The pollutants prepared and the injection amount are as follows.
Trimethylamine: 100 ppm (measurement and reinjection every 10 minutes)
Dimethyl sulfide: 100 ppm (measurement and reinjection every 30 minutes)
Methyl mercaptan: 30 ppm (measurement and reinjection every 20 minutes)
Dimethyl disulfide: 100 ppm (measurement and reinjection every 30 minutes)
Hydrogen sulfide: 100 ppm (measurement and reinjection every 30 minutes)

Claims (7)

A contaminant removing agent comprising a metal cyano complex represented by the following general formula (1).

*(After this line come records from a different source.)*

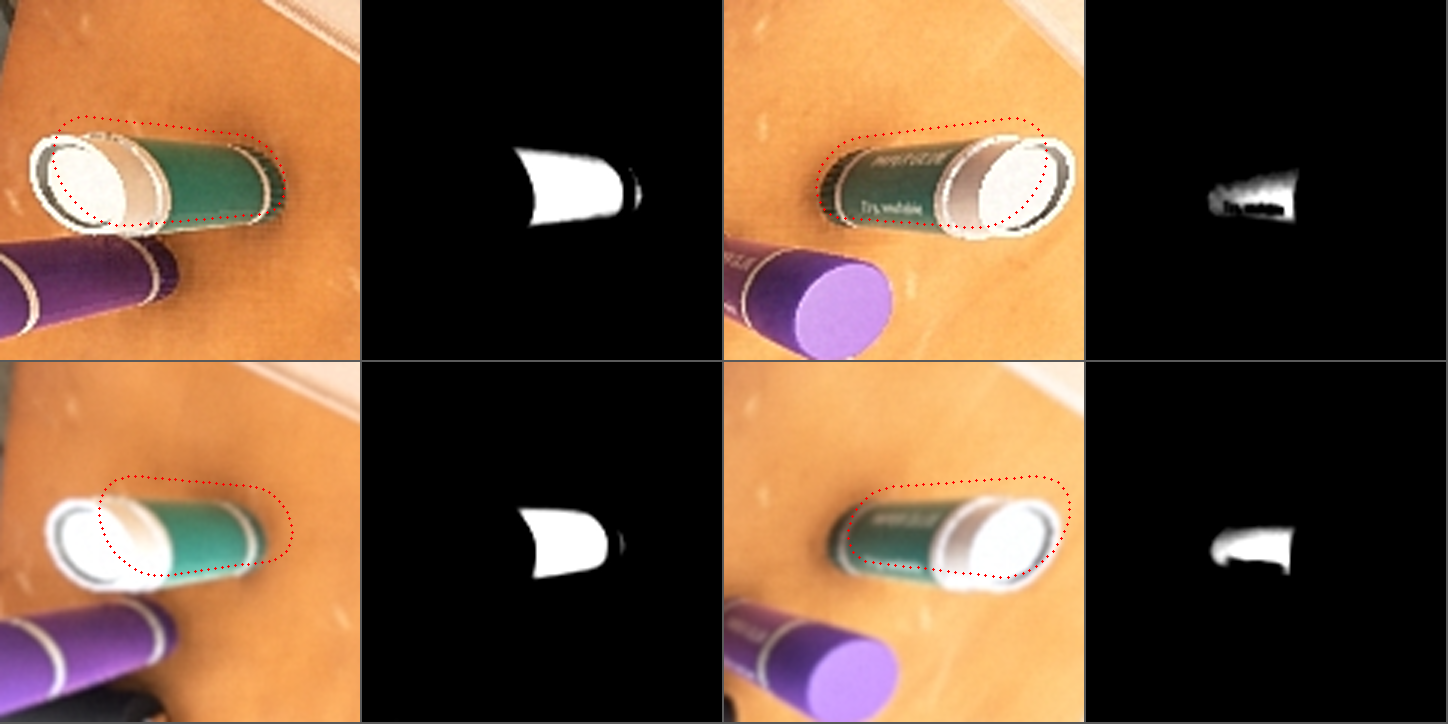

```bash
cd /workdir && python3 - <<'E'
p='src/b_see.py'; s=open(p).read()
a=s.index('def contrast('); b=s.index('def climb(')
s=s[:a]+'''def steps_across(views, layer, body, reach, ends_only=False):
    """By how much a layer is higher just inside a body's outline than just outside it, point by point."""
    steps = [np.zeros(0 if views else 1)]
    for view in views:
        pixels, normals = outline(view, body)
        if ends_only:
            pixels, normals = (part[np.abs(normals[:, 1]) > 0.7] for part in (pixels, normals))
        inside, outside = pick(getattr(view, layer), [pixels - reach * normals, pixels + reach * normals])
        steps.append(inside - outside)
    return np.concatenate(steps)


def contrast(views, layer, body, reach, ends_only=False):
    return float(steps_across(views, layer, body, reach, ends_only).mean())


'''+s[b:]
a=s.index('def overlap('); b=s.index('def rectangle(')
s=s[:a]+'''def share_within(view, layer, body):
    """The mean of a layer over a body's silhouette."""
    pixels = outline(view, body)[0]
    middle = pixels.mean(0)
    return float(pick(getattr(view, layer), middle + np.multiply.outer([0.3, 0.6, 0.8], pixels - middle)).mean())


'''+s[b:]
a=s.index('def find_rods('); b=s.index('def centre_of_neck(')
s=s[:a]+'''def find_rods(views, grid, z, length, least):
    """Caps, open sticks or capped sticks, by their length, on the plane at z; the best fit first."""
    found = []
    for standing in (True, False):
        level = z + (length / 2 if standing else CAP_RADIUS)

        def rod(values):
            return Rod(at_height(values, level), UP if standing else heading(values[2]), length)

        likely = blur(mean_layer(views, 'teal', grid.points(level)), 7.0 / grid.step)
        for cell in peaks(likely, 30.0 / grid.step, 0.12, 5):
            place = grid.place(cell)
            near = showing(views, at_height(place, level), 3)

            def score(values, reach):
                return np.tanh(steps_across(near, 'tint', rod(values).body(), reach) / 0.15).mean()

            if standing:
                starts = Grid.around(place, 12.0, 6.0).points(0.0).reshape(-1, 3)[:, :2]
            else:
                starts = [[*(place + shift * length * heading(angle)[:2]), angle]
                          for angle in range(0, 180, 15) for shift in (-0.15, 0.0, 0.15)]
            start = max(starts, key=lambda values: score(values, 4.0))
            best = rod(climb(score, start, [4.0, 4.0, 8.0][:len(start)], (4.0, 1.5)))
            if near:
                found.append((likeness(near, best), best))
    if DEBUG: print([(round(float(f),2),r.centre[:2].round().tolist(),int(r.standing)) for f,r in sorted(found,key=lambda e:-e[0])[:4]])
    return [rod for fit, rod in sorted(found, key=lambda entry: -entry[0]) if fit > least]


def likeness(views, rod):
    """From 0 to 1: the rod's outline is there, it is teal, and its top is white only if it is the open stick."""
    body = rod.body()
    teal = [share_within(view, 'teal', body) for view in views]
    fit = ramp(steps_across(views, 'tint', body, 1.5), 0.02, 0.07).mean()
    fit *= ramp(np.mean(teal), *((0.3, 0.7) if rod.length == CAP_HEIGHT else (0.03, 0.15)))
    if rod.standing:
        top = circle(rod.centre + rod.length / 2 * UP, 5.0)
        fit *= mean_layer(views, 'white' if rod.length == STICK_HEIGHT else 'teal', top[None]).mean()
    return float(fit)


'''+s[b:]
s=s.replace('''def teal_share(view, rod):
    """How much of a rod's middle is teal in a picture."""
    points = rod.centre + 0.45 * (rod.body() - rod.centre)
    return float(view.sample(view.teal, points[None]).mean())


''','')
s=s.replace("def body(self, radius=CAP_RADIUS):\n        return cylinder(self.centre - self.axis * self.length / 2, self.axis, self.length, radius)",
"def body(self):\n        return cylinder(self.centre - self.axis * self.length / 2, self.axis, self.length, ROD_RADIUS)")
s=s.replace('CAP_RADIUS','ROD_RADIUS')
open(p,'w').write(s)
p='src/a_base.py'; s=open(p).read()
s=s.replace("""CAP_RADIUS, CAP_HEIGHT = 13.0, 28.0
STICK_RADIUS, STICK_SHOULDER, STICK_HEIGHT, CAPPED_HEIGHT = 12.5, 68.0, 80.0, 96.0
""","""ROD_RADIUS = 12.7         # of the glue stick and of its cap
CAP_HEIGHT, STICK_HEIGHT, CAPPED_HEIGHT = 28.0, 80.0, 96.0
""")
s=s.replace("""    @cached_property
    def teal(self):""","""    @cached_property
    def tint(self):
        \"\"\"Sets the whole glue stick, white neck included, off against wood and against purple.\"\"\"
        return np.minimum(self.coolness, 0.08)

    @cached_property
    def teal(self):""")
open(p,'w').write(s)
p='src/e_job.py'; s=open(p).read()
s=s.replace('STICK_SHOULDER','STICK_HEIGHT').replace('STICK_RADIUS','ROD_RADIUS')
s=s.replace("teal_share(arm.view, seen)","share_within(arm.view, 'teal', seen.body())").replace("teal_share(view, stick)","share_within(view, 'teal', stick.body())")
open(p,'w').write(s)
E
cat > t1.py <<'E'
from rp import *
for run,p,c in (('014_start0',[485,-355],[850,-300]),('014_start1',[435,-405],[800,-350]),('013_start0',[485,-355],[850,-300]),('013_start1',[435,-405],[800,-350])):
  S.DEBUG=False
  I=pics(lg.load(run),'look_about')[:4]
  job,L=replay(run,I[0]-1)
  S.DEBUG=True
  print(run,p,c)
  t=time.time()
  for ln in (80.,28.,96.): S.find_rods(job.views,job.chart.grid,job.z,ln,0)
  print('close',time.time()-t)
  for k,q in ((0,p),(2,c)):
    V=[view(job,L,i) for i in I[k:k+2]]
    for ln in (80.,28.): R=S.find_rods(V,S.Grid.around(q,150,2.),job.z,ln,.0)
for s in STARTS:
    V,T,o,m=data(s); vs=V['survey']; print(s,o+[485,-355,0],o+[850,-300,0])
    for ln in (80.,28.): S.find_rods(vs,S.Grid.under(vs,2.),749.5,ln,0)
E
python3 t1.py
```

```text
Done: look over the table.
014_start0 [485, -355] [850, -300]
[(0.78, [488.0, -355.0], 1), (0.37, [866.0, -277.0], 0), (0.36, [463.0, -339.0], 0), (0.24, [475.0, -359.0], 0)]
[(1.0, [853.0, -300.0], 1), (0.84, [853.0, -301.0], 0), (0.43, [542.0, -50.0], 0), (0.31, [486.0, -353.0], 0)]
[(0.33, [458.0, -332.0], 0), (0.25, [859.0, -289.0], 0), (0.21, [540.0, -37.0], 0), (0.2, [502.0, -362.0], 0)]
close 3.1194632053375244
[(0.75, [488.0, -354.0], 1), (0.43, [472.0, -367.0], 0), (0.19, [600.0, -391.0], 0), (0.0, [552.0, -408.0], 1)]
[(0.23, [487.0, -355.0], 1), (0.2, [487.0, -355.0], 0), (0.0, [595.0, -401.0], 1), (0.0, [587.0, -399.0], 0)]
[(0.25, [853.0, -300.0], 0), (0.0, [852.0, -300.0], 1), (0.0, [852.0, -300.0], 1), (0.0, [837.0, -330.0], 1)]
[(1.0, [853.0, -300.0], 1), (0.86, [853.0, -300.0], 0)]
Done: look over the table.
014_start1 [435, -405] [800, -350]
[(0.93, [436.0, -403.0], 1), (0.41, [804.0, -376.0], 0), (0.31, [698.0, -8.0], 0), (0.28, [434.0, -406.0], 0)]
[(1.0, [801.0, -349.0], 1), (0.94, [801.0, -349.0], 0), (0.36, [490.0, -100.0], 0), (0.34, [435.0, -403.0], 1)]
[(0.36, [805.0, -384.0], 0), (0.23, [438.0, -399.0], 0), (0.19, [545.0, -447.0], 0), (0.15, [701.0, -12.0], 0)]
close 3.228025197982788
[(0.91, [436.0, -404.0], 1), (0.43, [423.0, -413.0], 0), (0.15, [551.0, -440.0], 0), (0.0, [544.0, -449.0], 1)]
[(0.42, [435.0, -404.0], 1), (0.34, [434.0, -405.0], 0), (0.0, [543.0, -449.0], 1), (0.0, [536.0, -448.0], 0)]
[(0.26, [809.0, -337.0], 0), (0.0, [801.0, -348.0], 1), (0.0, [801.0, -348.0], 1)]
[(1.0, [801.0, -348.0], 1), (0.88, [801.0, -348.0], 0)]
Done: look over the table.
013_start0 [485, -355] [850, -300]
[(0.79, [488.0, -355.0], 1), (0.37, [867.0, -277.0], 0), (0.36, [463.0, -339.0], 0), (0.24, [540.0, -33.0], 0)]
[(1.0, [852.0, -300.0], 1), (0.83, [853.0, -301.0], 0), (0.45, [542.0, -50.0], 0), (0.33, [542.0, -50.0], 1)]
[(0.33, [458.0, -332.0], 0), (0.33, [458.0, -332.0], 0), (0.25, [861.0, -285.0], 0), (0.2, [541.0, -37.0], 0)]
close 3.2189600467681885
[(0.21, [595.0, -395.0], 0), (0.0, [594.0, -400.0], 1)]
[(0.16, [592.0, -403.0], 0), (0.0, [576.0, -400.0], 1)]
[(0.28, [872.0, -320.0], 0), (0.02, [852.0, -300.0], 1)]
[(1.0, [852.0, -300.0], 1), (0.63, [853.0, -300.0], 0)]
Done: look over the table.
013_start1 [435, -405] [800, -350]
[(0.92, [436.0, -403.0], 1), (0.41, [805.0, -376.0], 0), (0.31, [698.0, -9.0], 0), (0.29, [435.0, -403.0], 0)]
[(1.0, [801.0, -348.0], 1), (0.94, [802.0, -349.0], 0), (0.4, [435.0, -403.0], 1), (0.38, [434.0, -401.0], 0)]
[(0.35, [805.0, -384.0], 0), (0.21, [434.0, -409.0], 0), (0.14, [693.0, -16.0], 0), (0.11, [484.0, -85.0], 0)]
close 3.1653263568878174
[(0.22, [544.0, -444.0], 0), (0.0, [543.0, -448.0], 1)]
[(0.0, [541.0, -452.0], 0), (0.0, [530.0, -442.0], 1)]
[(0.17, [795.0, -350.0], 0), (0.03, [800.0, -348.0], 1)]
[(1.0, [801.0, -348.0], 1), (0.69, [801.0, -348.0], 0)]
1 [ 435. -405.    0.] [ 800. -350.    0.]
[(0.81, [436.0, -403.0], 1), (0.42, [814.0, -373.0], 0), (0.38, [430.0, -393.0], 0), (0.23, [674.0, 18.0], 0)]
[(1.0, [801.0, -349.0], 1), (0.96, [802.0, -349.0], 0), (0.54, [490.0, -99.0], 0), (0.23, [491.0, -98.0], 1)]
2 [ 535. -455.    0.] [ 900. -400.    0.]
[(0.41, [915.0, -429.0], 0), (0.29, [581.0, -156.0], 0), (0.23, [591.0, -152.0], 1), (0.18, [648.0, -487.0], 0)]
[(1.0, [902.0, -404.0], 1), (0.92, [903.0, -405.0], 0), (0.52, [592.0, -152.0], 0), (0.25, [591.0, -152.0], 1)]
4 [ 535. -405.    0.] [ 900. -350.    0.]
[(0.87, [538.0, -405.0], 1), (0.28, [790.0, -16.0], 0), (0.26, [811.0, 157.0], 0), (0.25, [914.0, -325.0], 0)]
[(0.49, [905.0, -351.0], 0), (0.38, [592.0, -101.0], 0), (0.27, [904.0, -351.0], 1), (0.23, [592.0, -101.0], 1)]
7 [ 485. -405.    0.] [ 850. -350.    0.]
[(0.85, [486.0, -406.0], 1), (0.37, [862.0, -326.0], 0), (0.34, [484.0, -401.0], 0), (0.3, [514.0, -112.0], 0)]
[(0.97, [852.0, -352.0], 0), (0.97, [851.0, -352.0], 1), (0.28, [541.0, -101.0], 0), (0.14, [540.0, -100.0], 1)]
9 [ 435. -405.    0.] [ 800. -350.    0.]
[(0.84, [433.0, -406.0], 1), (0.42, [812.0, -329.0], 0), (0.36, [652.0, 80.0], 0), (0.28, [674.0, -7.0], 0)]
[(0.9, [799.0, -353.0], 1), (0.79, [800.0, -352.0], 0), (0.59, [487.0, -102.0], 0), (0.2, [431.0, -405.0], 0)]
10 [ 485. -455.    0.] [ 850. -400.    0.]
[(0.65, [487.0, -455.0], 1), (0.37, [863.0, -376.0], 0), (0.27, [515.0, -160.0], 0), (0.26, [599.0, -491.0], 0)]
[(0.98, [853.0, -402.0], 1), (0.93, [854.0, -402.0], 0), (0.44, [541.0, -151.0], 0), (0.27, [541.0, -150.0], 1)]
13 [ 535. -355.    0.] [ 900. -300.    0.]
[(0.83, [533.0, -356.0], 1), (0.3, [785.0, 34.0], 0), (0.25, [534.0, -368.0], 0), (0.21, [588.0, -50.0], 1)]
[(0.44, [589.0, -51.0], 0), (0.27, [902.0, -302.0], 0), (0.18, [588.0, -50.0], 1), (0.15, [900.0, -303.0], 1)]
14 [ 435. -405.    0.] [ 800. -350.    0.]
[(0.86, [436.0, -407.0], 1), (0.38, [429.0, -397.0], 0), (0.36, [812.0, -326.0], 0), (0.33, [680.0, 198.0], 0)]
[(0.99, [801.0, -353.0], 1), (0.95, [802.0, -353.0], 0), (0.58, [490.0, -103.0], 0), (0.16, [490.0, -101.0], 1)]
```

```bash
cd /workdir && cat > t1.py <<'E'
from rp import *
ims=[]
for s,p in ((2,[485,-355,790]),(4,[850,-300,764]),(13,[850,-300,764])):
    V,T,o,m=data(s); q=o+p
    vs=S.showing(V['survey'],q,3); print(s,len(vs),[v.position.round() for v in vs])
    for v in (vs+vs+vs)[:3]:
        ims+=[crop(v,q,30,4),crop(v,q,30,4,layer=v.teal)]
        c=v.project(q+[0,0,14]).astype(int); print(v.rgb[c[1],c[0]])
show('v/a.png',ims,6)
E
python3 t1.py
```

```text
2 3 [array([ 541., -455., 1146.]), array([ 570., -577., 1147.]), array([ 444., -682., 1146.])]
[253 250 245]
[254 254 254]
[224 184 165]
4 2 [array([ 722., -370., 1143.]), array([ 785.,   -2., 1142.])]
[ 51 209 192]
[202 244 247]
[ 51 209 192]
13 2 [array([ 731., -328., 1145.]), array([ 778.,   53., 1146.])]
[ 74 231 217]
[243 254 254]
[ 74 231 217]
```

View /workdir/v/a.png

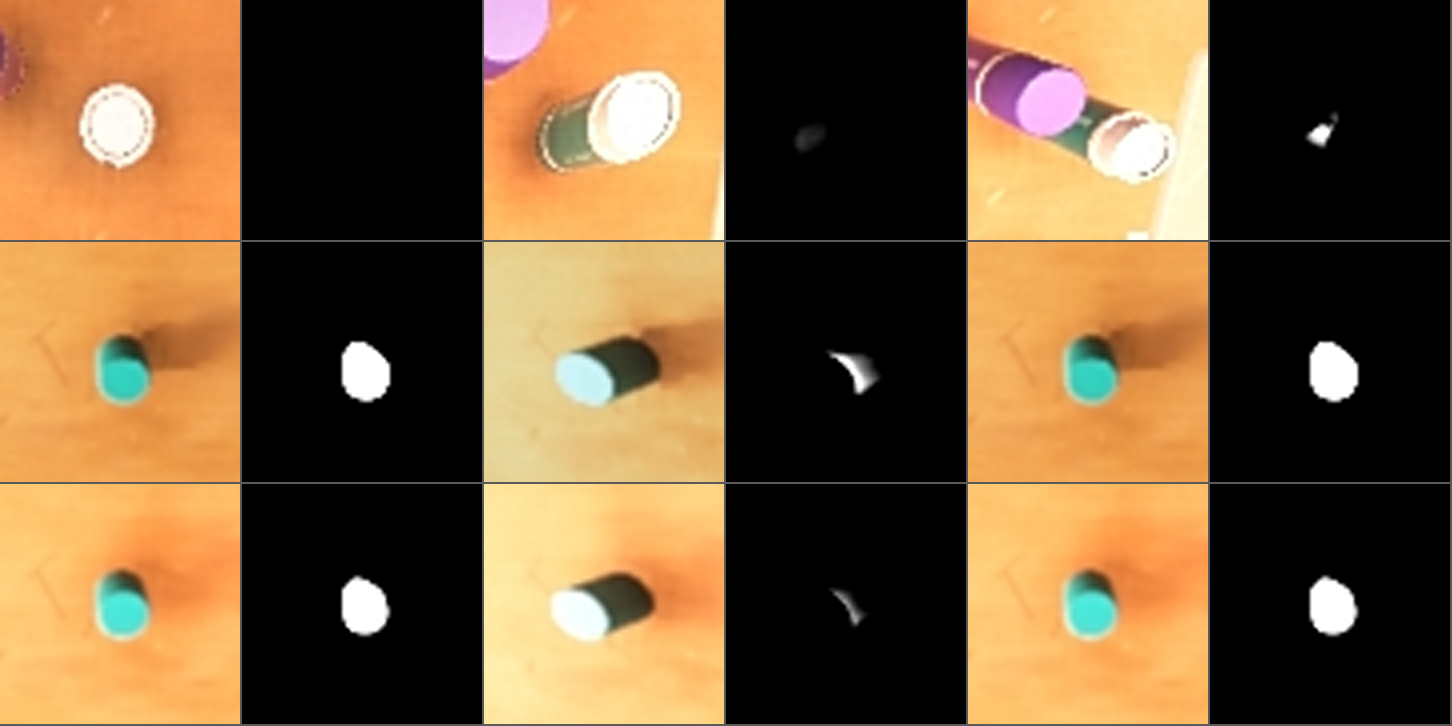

^{_{M N X [M C (CN}} ) 6] ··· (1)
[In the formula (1), M ^N represents at least one selected from the group consisting of Na, K, Mn, Fe, Co, Ni, Cu, Ag, and Zn, and M ^C represents Fe(III). Indicated, x is 0.5 to 3. ] The contaminant remover according to claim 1, wherein the ^MN is at least one selected from the group consisting of Cu, Ag, and Zn. The pollutant is at least one selected from the group consisting of sulfur compounds, organic nitrogen compounds, nitrogen oxides, alcohols, aldehydes, fatty acids, ketones, ethers, esters, and aromatic hydrocarbons. The pollutant remover according to claim 1 or 2. The contaminant removing agent according to claim 1, wherein the metal cyano complex has a specific surface area of 200 to 1000 m ² /g. A pollutant removal member comprising: the pollutant remover according to claim 1; and a carrier carrying the pollutant remover. The pollutant removal member according to claim 5, wherein the carrier has a honeycomb structure. A method for removing a pollutant, which comprises contacting the pollutant with the pollutant remover according to any one of claims 1 to 4 or the pollutant remover according to claim 5 or 6.